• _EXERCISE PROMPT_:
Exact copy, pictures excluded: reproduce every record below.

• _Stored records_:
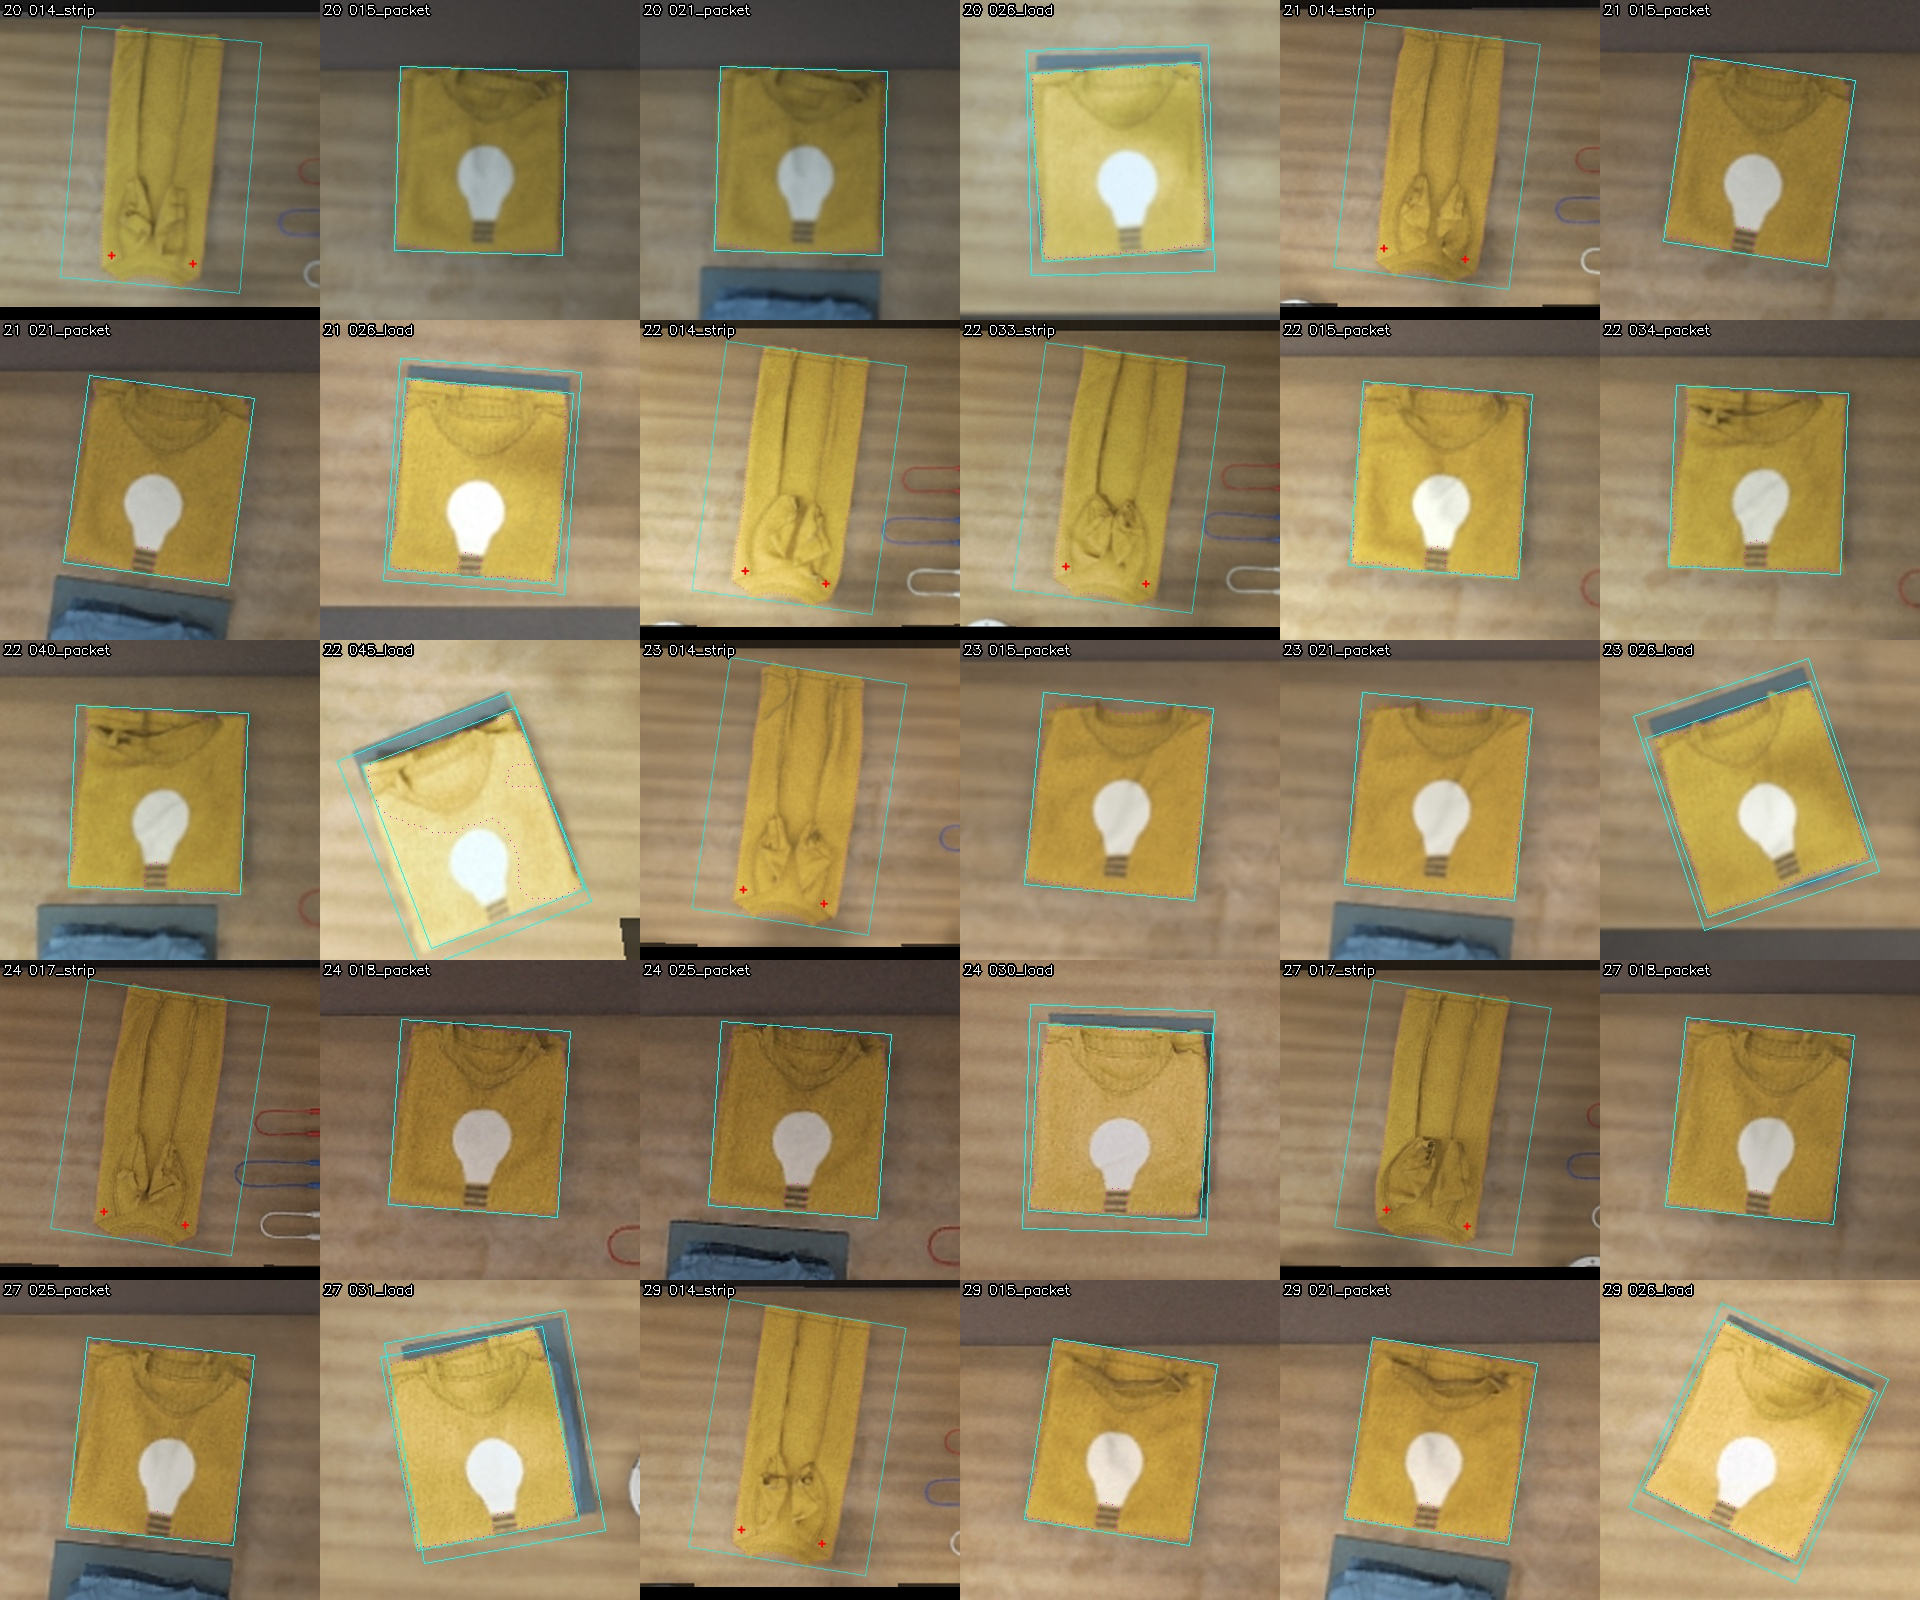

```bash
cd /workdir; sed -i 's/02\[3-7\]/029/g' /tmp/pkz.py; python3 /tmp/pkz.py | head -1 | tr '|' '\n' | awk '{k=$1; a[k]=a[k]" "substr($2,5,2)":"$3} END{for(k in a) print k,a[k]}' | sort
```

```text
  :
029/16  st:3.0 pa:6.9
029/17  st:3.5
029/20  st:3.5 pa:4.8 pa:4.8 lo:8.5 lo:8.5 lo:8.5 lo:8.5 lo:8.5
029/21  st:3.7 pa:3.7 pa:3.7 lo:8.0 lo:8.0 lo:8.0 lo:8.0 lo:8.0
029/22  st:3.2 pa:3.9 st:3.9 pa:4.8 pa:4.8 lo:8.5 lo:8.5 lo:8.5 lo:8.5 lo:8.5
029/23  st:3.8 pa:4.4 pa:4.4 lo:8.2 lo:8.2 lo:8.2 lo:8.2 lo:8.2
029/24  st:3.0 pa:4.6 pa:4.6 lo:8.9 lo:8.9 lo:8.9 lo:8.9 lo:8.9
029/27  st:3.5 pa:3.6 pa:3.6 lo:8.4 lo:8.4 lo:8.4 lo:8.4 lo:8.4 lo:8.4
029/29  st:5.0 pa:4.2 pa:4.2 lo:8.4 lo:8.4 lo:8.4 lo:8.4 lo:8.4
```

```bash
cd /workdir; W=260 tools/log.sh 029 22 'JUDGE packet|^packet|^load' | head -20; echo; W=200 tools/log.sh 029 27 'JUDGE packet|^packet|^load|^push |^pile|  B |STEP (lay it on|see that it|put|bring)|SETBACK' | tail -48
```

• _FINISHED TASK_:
```bash
cd /workdir; sed -i 's/02\[3-7\]/029/g' /tmp/pkz.py; python3 /tmp/pkz.py | head -1 | tr '|' '\n' | awk '{k=$1; a[k]=a[k]" "substr($2,5,2)":"$3} END{for(k in a) print k,a[k]}' | sort
```

```text
  :
029/16  st:3.0 pa:6.9
029/17  st:3.5
029/20  st:3.5 pa:4.8 pa:4.8 lo:8.5 lo:8.5 lo:8.5 lo:8.5 lo:8.5
029/21  st:3.7 pa:3.7 pa:3.7 lo:8.0 lo:8.0 lo:8.0 lo:8.0 lo:8.0
029/22  st:3.2 pa:3.9 st:3.9 pa:4.8 pa:4.8 lo:8.5 lo:8.5 lo:8.5 lo:8.5 lo:8.5
029/23  st:3.8 pa:4.4 pa:4.4 lo:8.2 lo:8.2 lo:8.2 lo:8.2 lo:8.2
029/24  st:3.0 pa:4.6 pa:4.6 lo:8.9 lo:8.9 lo:8.9 lo:8.9 lo:8.9
029/27  st:3.5 pa:3.6 pa:3.6 lo:8.4 lo:8.4 lo:8.4 lo:8.4 lo:8.4 lo:8.4
029/29  st:5.0 pa:4.2 pa:4.2 lo:8.4 lo:8.4 lo:8.4 lo:8.4 lo:8.4
```

```bash
cd /workdir; W=260 tools/log.sh 029 22 'JUDGE packet|^packet|^load' | head -20; echo; W=200 tools/log.sh 029 27 'JUDGE packet|^packet|^load|^push |^pile|  B |STEP (lay it on|see that it|put|bring)|SETBACK' | tail -48
```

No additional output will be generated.